Ossoff, who is white, began his career as an intern for Georgia Rep. John Lewis, whom he credits as a mentor. The late Democratic congressman was among Ossoff’s earliest political backers when Ossoff ran in a fiercely competitive special election for an Atlanta-area House seat in 2017. 

Ossoff lost that race, but it helped him tap into a network of thousands of volunteers who remained active throughout his Senate bid. It also gave him inroads with political organizers, many of them working to galvanize voters of color who have transformed the state’s Democratic Party in recent years. 

Loeffler and Perdue declared themselves the last line of defense against Democratic control in Washington and said their opponents were radical socialists who would sell out the state’s interests to party leaders in D.C. 

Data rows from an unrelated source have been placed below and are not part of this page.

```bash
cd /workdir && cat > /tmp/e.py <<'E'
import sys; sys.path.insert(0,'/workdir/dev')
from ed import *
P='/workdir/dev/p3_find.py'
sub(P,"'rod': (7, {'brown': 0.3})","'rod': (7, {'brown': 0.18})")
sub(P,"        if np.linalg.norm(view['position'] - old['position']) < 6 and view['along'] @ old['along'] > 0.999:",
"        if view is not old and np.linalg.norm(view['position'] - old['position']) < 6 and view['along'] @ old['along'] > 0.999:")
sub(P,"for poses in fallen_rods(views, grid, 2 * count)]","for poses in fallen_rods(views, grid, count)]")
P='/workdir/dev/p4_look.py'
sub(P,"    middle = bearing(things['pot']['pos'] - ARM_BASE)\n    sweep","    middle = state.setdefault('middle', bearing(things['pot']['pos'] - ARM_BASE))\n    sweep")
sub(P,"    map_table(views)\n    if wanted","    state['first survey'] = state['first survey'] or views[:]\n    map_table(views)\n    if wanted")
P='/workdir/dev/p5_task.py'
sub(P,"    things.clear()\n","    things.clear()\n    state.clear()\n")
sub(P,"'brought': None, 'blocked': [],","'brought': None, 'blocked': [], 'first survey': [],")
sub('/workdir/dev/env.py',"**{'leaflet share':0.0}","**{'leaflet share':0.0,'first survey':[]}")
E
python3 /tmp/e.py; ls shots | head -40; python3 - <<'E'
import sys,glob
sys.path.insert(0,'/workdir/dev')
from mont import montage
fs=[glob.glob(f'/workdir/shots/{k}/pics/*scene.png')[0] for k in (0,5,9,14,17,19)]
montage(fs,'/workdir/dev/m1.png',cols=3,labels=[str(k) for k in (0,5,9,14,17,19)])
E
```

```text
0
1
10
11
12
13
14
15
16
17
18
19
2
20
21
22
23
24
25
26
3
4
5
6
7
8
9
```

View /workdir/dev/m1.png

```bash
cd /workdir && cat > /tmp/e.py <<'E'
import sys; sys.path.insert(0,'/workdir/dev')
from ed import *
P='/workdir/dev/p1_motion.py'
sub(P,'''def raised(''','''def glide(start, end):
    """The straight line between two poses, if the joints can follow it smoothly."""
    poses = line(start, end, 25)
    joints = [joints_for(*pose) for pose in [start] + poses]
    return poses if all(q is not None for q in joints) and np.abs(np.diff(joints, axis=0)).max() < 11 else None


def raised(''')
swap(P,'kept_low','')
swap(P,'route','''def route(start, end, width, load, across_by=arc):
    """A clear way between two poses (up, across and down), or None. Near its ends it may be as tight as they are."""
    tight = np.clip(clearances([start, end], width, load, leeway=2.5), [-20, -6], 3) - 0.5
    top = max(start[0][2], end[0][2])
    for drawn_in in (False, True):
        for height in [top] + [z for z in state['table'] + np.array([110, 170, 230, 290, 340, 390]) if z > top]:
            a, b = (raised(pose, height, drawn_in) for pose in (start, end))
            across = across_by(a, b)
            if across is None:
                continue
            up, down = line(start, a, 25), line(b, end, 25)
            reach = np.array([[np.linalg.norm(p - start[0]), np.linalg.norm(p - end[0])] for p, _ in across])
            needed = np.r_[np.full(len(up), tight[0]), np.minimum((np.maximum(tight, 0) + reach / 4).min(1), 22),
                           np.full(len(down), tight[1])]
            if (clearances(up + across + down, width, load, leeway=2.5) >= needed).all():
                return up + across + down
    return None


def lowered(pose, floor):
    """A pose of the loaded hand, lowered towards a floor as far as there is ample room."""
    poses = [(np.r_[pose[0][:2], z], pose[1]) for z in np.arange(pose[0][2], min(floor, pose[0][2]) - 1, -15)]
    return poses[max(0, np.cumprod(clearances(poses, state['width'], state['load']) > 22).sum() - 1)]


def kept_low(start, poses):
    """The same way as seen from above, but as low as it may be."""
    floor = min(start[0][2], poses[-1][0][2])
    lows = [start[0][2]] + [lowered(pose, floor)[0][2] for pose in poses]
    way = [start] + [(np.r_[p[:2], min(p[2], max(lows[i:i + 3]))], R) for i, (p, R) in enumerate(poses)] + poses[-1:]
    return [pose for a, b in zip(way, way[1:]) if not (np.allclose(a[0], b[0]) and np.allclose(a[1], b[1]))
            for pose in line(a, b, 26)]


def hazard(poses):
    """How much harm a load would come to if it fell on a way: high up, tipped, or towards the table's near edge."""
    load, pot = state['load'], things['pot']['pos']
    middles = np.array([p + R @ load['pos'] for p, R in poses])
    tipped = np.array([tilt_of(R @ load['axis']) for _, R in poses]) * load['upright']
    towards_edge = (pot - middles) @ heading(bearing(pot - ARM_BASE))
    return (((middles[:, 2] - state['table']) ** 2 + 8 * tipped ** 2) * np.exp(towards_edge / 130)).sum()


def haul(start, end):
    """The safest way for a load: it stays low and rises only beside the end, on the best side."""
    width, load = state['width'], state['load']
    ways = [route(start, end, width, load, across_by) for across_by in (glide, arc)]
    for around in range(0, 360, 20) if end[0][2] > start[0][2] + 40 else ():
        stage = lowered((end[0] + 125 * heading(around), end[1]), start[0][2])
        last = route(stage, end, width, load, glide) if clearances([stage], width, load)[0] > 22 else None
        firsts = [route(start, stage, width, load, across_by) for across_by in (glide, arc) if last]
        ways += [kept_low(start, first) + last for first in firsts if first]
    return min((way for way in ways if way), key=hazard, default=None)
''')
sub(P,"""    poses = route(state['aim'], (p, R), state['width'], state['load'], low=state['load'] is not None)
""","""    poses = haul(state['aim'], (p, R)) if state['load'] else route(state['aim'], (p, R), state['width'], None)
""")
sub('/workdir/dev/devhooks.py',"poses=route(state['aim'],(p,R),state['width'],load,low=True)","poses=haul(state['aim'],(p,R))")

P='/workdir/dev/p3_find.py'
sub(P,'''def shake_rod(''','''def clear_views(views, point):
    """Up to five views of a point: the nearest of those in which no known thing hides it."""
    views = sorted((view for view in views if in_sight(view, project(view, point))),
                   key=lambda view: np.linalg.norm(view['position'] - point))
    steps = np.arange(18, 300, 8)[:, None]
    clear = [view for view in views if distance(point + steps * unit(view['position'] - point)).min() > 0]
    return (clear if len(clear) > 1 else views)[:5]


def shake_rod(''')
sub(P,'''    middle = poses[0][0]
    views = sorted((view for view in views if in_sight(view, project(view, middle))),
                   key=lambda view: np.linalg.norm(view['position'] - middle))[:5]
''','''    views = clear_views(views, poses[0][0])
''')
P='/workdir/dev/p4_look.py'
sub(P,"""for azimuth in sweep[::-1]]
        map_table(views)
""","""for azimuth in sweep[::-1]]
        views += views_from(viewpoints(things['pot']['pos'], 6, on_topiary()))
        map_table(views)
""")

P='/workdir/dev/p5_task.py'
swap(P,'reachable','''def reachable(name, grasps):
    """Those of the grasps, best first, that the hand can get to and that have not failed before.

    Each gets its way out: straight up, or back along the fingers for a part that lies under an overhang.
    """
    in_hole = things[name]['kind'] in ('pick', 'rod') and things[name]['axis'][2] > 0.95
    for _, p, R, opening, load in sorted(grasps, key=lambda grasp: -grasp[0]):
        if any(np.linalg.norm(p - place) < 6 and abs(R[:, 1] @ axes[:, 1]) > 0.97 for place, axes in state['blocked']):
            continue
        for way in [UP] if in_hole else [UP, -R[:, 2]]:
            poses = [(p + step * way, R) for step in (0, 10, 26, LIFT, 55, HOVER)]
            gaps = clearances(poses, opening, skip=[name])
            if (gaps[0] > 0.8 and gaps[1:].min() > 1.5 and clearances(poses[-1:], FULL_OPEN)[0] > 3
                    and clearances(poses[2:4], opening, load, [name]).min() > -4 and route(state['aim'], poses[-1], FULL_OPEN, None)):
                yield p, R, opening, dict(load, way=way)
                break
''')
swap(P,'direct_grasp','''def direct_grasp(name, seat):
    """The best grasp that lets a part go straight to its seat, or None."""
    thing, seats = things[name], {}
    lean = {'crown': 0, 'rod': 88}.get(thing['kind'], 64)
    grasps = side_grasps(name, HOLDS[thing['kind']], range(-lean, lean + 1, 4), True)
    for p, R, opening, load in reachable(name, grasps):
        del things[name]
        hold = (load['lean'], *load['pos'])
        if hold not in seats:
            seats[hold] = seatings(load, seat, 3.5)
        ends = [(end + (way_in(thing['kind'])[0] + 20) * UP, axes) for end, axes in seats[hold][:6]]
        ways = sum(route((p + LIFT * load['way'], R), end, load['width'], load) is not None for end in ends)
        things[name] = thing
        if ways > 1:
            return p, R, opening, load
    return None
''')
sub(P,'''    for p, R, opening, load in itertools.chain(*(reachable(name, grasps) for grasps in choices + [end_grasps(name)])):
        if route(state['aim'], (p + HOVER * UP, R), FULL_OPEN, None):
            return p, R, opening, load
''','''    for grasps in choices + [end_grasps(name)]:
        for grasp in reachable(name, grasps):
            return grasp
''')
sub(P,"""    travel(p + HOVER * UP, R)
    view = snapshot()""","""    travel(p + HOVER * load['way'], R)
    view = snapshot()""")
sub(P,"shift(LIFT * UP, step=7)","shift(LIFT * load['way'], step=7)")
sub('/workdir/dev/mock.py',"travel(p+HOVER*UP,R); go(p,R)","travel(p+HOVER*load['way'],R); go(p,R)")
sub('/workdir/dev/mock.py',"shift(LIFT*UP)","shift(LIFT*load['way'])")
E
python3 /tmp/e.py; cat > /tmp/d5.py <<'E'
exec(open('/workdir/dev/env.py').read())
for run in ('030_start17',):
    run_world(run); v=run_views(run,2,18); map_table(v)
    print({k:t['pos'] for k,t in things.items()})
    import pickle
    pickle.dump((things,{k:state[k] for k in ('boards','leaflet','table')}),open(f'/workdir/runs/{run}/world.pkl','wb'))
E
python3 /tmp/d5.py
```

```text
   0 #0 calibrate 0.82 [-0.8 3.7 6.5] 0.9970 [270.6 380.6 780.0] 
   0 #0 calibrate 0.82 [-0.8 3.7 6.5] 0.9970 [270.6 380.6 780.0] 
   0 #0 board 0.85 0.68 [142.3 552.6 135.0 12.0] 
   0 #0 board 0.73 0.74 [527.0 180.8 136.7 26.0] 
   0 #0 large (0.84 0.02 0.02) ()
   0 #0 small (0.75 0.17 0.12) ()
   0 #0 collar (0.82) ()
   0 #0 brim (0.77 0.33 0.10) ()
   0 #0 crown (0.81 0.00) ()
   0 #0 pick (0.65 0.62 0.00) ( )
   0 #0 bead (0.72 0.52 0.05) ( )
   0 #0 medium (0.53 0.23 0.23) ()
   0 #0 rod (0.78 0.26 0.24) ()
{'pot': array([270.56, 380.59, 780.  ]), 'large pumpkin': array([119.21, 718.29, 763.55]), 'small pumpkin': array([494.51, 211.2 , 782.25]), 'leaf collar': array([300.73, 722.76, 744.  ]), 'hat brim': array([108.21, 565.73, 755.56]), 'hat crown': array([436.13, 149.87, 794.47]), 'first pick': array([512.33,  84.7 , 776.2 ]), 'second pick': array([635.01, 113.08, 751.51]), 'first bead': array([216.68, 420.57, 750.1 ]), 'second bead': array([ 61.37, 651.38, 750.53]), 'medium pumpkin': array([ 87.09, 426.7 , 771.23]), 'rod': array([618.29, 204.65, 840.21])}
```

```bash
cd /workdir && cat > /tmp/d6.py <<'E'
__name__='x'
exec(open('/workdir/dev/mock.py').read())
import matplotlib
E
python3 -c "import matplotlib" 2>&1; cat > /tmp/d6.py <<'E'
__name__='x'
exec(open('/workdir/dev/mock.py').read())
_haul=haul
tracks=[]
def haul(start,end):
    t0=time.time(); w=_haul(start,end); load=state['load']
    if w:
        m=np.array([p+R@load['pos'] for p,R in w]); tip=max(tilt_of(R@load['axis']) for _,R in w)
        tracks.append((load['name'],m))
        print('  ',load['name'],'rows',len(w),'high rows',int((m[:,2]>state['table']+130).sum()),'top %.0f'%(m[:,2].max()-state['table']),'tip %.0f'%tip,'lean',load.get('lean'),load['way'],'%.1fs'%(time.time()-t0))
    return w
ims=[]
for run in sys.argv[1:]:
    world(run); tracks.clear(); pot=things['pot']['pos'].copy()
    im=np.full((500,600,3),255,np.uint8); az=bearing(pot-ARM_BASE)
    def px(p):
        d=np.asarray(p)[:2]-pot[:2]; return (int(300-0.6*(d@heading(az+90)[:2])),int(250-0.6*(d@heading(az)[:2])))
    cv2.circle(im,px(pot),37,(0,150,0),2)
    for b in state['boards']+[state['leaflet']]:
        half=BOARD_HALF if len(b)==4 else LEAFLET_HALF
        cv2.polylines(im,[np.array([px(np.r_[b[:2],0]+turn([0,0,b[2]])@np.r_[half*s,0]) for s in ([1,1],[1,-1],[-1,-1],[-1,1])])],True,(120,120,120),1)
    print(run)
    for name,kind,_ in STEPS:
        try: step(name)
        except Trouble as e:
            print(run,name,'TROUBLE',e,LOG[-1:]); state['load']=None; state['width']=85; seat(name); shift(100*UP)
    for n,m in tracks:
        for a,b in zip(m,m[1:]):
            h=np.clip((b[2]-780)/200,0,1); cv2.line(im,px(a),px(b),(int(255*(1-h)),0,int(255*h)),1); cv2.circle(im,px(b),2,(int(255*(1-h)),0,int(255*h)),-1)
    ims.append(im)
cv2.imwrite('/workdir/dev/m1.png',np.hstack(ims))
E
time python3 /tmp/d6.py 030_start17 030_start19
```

They also bought into Trump’s false claims that the Nov. 3 election had been stolen from him, demanding the resignation of Georgia’s Republican secretary of state, Brad Raffensperger, and supporting, eventually, the efforts in Congress to object to the counting of the state’s electoral votes.

Gabriel Sterling, the top voting administrator in Georgia who delivered a lengthy rebuttal to Trump’s fraud claims on Monday, told CNN it would be Trump’s fault if Republicans lost.

“When you tell people your vote doesn’t count, has been stolen, and people start to believe that, and then you go to the two senators and tell them to ask the secretary of state to resign and trigger a civil war in the Republican Party when you need voters to unite, all of that stems from his decision-making since the Nov. 3 election,” Sterling said Tuesday night.